The case centres on an alleged $100 million scheme in the energy sector involving kickbacks from contractors working with state-owned businesses including Energoatom. Investigators said contractors were forced to pay bribes of 10 to 15 percent to avoid losing contracts or facing payment delays.
The scandal triggered resignations last year, including that of the serving and a former energy minister, who denied wrongdoing. Battling corruption remains a key priority for Kyiv as it pursues reform and European Union membership.
Sources: CNN, Al Jazeera
A shortage of memory chips is beginning to hammer profits and inflate prices across consumer electronics, automobiles and data centres, as surging AI demand absorbs supply. Major companies have warned that constrained DRAM availability will compress margins and limit production, while one type of DRAM rose 75% from December to January, accelerating price rises across the holiday quarter.
The squeeze is driven by the buildout of AI data centres, as companies buy Nvidia AI accelerators that come with huge allotments of memory. In the first half of 2025, the global semiconductor market reached $346 billion, and WSTS forecasts 2026 growth of more than 25% to $975 billion. WSTS analysis also found memory chip prices rose by 50% last year.
Consumers may face longer delivery times and higher prices, with a study projecting average smartphone prices could rise by up to 8%.
Sources: Bloomberg, DW
European Commission President Ursula von der Leyen told the Munich Security Conference that “some lines have been crossed that cannot be uncrossed anymore”, as European leaders described a profound shift in transatlantic ties.
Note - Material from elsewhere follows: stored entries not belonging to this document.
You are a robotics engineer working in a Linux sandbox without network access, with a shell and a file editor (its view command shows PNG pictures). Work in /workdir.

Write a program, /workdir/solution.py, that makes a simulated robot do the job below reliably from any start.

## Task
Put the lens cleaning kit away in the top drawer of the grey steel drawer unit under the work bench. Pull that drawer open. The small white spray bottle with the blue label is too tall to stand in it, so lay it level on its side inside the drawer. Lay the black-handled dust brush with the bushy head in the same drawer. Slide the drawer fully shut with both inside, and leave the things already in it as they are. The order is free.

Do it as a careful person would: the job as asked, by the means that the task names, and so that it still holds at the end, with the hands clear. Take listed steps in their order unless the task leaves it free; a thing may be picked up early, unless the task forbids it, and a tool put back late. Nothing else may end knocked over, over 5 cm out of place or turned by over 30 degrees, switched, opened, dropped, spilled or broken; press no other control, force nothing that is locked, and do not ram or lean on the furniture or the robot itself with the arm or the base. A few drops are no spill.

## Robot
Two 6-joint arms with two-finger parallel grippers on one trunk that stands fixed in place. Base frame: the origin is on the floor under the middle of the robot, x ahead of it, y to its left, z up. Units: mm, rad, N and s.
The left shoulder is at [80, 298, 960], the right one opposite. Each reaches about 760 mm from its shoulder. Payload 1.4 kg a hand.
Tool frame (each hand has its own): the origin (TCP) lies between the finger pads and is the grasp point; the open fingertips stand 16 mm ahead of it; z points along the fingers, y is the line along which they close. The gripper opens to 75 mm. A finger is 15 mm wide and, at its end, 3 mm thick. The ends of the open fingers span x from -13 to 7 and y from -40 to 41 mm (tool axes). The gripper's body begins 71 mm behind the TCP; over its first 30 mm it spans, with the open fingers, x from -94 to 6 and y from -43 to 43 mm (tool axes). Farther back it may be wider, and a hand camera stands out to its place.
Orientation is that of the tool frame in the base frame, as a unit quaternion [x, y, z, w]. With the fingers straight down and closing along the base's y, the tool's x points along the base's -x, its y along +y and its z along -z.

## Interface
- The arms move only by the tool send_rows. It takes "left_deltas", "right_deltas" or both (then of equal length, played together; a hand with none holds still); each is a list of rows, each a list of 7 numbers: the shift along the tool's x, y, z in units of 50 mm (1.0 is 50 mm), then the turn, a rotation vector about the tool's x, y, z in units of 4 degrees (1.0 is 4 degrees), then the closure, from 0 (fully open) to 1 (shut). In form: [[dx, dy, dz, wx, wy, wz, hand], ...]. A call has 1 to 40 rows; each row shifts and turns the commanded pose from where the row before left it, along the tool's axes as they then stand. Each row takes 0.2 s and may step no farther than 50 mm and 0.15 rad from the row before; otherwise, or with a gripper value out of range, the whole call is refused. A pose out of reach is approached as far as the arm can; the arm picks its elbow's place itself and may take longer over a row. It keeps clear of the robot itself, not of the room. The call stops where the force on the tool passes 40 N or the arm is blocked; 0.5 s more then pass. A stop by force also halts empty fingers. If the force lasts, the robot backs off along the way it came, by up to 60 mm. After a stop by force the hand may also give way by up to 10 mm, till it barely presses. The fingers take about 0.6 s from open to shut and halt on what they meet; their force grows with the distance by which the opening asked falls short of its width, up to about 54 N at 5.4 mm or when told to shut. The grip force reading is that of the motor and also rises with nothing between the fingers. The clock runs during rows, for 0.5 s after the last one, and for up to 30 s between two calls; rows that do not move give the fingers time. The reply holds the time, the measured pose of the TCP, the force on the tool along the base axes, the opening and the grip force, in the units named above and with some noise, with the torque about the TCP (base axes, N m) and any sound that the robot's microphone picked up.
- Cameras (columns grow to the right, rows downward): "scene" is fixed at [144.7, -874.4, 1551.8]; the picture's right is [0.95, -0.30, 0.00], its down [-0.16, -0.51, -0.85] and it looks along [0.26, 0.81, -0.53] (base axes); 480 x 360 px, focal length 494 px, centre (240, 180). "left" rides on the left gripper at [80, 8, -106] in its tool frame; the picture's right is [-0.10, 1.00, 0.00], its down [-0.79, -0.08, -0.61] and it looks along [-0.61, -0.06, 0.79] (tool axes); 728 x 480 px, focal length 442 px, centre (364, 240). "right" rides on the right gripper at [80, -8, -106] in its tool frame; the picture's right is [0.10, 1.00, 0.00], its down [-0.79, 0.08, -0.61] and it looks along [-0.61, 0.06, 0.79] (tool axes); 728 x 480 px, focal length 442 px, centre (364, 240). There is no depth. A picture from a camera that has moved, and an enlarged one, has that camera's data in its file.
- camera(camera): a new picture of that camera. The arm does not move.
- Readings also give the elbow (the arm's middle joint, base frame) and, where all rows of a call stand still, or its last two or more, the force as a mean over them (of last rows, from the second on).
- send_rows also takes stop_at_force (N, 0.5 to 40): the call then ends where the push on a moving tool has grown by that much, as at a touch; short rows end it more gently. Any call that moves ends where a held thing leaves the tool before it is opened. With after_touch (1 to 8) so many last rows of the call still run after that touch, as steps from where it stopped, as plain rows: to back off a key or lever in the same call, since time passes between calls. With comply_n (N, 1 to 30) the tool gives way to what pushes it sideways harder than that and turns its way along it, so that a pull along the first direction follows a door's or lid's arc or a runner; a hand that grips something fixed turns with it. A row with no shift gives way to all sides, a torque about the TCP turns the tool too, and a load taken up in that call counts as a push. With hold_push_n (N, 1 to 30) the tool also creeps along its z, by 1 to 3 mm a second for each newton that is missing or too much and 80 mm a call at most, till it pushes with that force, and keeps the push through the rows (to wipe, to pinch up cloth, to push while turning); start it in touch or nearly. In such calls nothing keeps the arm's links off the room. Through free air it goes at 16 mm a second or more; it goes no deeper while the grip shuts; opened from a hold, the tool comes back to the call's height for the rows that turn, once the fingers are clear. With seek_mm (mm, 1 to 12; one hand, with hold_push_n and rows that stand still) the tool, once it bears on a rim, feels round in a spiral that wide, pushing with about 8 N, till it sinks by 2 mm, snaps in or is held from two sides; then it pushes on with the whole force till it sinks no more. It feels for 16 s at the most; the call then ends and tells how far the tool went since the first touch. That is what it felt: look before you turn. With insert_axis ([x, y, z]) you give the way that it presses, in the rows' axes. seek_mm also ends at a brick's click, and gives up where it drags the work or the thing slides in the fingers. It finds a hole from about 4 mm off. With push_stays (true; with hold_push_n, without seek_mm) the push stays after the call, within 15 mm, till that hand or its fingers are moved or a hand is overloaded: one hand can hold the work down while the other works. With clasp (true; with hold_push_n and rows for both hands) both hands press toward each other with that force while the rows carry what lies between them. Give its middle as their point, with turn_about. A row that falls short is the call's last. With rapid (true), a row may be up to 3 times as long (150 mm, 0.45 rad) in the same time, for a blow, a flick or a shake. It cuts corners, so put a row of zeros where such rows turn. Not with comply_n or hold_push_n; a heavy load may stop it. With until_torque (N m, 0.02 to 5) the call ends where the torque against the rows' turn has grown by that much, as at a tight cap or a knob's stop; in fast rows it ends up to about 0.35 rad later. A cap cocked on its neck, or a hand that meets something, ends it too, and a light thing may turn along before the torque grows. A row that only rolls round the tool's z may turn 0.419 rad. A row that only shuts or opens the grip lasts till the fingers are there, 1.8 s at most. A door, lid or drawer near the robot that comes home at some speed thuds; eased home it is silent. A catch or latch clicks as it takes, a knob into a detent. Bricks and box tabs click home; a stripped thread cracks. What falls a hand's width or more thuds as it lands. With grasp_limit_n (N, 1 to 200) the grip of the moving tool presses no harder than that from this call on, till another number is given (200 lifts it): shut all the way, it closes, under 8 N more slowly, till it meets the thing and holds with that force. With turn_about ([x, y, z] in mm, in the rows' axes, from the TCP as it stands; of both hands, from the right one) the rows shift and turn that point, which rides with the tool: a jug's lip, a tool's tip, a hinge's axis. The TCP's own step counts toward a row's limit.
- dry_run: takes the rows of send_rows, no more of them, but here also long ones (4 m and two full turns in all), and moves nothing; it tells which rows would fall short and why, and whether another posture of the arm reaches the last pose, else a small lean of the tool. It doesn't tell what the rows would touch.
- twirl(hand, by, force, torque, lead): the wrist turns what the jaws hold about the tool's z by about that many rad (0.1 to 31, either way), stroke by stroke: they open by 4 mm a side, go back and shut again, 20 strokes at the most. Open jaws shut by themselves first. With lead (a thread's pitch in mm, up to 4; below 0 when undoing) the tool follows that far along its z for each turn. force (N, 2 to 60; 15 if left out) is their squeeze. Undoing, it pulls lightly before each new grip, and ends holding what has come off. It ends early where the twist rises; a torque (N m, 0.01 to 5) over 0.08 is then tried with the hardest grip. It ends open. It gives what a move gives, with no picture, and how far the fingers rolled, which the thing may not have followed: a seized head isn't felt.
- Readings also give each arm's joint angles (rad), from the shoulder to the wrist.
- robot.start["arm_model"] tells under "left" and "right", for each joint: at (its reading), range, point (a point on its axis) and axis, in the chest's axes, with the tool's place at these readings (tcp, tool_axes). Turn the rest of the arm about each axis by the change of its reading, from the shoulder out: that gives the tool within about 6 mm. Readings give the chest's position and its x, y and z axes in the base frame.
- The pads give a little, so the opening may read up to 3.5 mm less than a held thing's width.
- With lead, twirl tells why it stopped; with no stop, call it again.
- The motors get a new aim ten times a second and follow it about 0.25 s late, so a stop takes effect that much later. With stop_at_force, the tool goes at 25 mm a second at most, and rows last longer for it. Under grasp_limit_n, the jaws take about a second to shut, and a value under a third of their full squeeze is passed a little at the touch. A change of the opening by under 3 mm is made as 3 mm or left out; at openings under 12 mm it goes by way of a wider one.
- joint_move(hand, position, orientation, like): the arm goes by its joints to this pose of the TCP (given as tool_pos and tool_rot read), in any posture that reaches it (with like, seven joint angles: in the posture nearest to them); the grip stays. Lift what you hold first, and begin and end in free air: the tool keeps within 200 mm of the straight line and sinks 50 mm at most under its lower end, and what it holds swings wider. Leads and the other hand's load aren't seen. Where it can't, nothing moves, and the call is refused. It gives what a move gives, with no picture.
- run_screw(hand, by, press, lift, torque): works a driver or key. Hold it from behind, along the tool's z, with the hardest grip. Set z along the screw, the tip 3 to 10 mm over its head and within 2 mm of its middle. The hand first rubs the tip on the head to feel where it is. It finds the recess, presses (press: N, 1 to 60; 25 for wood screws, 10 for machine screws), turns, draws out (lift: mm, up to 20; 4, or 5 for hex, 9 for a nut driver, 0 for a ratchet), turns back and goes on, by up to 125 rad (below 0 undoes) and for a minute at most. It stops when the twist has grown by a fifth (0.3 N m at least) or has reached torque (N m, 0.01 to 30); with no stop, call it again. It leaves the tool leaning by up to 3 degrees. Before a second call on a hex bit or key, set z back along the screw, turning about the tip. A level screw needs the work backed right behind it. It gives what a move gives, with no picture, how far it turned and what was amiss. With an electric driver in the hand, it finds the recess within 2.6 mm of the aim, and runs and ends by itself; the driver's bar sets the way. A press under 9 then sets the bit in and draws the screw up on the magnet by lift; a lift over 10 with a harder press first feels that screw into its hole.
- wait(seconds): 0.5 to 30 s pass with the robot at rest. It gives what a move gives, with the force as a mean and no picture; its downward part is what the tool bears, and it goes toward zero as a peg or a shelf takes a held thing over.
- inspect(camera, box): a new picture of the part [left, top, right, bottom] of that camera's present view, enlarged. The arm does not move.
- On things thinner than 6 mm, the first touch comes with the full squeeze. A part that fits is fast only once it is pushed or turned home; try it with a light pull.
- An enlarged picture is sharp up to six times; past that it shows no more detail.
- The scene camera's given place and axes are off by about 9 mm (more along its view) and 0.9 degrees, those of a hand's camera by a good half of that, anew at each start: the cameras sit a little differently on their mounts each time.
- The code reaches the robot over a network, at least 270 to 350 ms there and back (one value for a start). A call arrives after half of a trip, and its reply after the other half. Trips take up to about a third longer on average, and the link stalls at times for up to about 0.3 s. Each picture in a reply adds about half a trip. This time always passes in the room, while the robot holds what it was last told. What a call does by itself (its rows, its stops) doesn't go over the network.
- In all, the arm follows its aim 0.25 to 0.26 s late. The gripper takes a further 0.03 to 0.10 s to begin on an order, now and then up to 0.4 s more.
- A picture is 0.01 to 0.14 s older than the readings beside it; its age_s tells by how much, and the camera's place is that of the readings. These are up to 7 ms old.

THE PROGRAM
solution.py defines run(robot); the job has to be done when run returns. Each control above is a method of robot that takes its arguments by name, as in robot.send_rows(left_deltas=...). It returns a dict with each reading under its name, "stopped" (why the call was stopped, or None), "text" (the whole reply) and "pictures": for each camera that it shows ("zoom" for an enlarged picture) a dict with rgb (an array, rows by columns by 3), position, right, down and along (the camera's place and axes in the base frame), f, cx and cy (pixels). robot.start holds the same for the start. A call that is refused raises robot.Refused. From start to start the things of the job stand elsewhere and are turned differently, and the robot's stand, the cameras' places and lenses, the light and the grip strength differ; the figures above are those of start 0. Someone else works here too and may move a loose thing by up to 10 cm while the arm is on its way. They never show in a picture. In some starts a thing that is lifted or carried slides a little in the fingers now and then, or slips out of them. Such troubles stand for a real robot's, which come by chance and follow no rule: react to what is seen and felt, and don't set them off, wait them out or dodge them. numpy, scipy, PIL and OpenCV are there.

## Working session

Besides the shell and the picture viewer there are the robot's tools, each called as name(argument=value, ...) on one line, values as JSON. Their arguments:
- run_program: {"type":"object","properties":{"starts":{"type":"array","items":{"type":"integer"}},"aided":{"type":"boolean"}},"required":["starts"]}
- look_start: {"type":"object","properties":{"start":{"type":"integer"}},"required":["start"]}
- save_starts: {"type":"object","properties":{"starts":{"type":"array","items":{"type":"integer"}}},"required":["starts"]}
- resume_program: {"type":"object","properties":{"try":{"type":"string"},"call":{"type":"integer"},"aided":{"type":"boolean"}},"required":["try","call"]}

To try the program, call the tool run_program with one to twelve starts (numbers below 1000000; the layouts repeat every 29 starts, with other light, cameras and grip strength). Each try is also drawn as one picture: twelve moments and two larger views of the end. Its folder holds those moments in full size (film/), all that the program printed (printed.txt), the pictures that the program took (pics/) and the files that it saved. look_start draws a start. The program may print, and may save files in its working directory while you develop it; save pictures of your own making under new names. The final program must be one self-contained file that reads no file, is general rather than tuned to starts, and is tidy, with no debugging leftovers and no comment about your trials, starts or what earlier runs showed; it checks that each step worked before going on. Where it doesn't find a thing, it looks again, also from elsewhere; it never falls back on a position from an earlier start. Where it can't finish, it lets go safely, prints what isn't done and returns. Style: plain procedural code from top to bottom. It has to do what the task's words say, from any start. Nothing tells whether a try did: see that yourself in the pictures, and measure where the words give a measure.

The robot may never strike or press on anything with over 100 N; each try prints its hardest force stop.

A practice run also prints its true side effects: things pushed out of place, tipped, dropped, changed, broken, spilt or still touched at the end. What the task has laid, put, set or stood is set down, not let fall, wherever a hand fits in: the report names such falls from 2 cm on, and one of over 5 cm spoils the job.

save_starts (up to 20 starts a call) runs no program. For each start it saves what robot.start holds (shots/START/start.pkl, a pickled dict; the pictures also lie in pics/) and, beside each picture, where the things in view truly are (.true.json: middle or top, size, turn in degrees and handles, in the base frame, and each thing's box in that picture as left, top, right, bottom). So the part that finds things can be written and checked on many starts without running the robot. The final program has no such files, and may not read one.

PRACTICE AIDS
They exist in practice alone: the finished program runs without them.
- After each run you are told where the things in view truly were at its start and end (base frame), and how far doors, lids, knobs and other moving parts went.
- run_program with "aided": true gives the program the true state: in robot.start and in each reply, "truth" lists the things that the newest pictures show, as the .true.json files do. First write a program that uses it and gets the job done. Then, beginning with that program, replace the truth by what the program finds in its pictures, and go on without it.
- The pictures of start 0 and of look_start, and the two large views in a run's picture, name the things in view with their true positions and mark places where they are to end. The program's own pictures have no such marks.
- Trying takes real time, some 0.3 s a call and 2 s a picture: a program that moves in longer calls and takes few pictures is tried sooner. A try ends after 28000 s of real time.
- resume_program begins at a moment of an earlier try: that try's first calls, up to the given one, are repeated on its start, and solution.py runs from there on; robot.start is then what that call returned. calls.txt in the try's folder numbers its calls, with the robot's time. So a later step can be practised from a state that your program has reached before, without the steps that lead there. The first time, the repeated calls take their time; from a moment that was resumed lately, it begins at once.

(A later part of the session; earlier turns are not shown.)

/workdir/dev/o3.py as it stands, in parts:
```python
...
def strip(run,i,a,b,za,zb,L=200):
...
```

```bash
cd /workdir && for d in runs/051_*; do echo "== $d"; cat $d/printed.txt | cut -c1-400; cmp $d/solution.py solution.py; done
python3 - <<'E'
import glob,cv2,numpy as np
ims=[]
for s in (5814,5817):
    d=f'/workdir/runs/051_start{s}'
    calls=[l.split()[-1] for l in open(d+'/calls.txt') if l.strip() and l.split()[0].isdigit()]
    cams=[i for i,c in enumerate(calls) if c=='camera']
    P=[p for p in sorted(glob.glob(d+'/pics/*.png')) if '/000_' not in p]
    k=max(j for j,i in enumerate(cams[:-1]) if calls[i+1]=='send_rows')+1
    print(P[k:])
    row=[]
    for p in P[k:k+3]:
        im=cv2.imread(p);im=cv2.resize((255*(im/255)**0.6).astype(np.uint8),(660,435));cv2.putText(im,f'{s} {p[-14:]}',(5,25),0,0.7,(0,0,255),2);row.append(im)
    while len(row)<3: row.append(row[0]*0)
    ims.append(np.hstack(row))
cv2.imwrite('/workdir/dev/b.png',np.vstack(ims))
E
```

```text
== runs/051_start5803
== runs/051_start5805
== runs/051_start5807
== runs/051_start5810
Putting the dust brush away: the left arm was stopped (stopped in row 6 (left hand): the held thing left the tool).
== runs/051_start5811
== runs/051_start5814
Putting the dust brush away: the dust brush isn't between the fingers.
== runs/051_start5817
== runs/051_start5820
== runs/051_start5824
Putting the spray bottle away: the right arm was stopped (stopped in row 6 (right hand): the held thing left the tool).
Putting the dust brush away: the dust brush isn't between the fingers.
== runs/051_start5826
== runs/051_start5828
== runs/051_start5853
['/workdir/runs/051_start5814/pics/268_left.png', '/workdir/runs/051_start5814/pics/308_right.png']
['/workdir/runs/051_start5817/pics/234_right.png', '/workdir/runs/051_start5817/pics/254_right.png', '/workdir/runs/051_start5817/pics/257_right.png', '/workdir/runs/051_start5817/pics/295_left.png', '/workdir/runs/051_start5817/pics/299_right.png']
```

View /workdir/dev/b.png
Donald Trump’s push to annex Greenland has increased doubts about Washington’s commitment to protect Europe through NATO.
European leaders said they would accelerate efforts to boost their own defences and rely less on the United States. Trump’s administration says it expects Europe to take primary responsibility for conventional defence, while Washington would keep its nuclear umbrella over Europe and uphold NATO’s mutual defence pact.
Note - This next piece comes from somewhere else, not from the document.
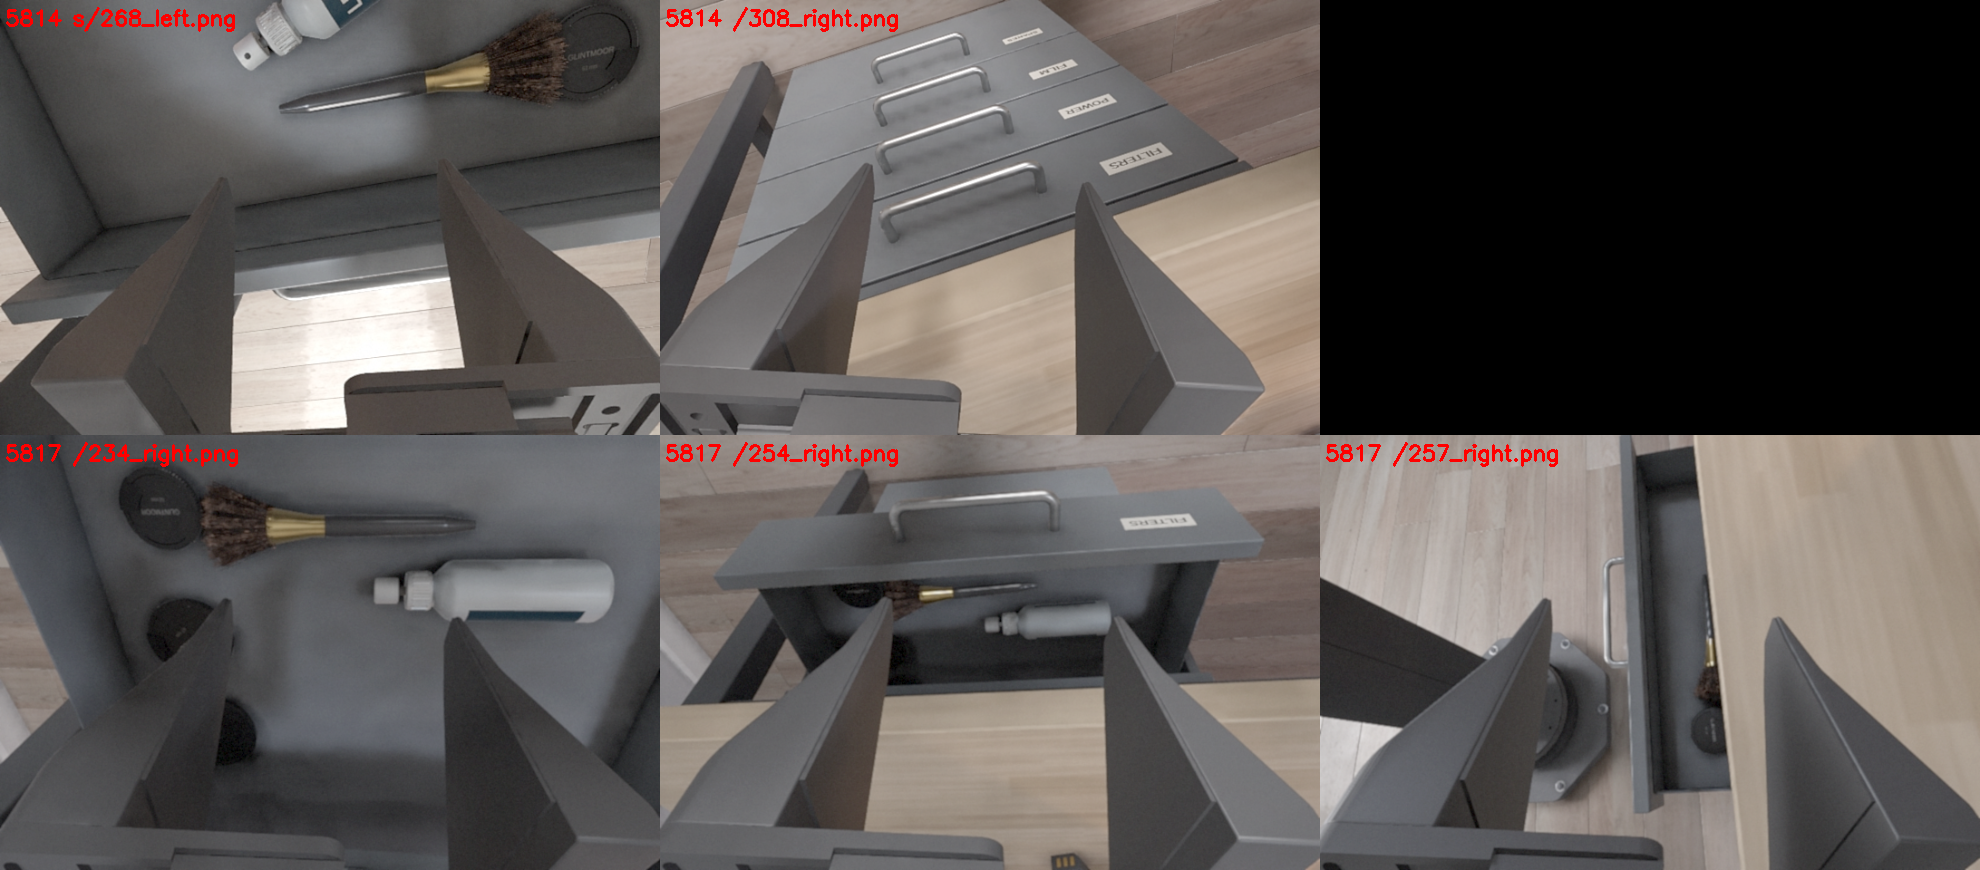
German Chancellor Friedrich Merz said he had begun talks with Emmanuel Macron about a European nuclear deterrence. Europe’s spending has risen, with NATO members agreeing last year to raise core defence from 2% of GDP to 3.5% and add 1.5% for other security investments, but major joint projects have struggled amid disputes over workshare and “buy European” rules.
Sources: Reuters, Politico Europe
Canada plans to unveil a new defence industrial strategy this week that shifts billions of dollars in military spending away from US defence companies and toward domestic manufacturers. Prime Minister Mark Carney has framed the change as a response to relations after US tariffs and repeated suggestions that Canada should become the 51st American state.
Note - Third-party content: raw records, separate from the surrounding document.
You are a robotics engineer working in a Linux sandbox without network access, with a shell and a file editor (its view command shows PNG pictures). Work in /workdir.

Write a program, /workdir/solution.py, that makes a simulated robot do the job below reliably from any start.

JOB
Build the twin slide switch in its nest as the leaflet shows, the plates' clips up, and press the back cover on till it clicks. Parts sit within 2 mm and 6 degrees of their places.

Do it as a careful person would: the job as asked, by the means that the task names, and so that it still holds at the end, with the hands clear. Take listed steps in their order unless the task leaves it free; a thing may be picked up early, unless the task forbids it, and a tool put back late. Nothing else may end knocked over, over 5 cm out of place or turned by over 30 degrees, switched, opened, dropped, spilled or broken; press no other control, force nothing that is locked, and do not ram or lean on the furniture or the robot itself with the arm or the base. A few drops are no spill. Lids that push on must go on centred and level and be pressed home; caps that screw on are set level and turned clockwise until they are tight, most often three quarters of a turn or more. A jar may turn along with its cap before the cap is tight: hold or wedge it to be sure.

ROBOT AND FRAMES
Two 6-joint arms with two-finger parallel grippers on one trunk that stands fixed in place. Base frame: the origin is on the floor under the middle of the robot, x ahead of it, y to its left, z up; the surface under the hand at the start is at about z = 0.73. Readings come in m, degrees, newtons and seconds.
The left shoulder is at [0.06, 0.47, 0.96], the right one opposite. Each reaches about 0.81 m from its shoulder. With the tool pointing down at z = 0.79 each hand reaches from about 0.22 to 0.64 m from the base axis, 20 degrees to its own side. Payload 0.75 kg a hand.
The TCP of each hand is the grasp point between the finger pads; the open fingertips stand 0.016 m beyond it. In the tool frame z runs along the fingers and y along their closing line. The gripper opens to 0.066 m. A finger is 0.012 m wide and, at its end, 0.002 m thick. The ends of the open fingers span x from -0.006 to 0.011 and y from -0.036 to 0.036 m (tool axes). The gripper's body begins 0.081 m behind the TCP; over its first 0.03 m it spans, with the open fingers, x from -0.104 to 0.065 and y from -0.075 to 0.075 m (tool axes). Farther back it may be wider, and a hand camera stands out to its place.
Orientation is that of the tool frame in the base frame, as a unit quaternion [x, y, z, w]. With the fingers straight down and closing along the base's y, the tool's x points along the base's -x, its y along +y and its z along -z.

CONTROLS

Carney has said Canada will no longer acquire 70 to 75 percent of its weapons from the United States, and the plan sets a goal of awarding 70 percent of federal defence contracts to Canadian firms within a decade. It proposes buying and maintaining most of the military’s equipment domestically, backed by $6.6 billion carved out of an $81.8-billion defence reinvestment plan.
The strategy targets higher serviceability rates after figures showed 54 percent of the navy, 55 percent of the air force and 46 percent of army vehicles were “not serviceable”, and it proposes increasing defence exports by 50 percent.
Sources: New York Times, CBC
On this day …..
On this day in 1959, Fidel Castro was sworn in as Prime Minister of Cuba, consolidating control after the overthrow of Fulgencio Batista the previous month.
The appointment formalised the political transformation set in motion by the Cuban Revolution and marked the beginning of a new alignment that would soon place Havana at the centre of Cold War tensions.
Within two years, relations with the United States had ruptured and Cuba had drawn closer to the Soviet Union. The consequences would reshape hemispheric politics for decades.
Almost seventy years later the US is still trying to overthrow the regime that followed.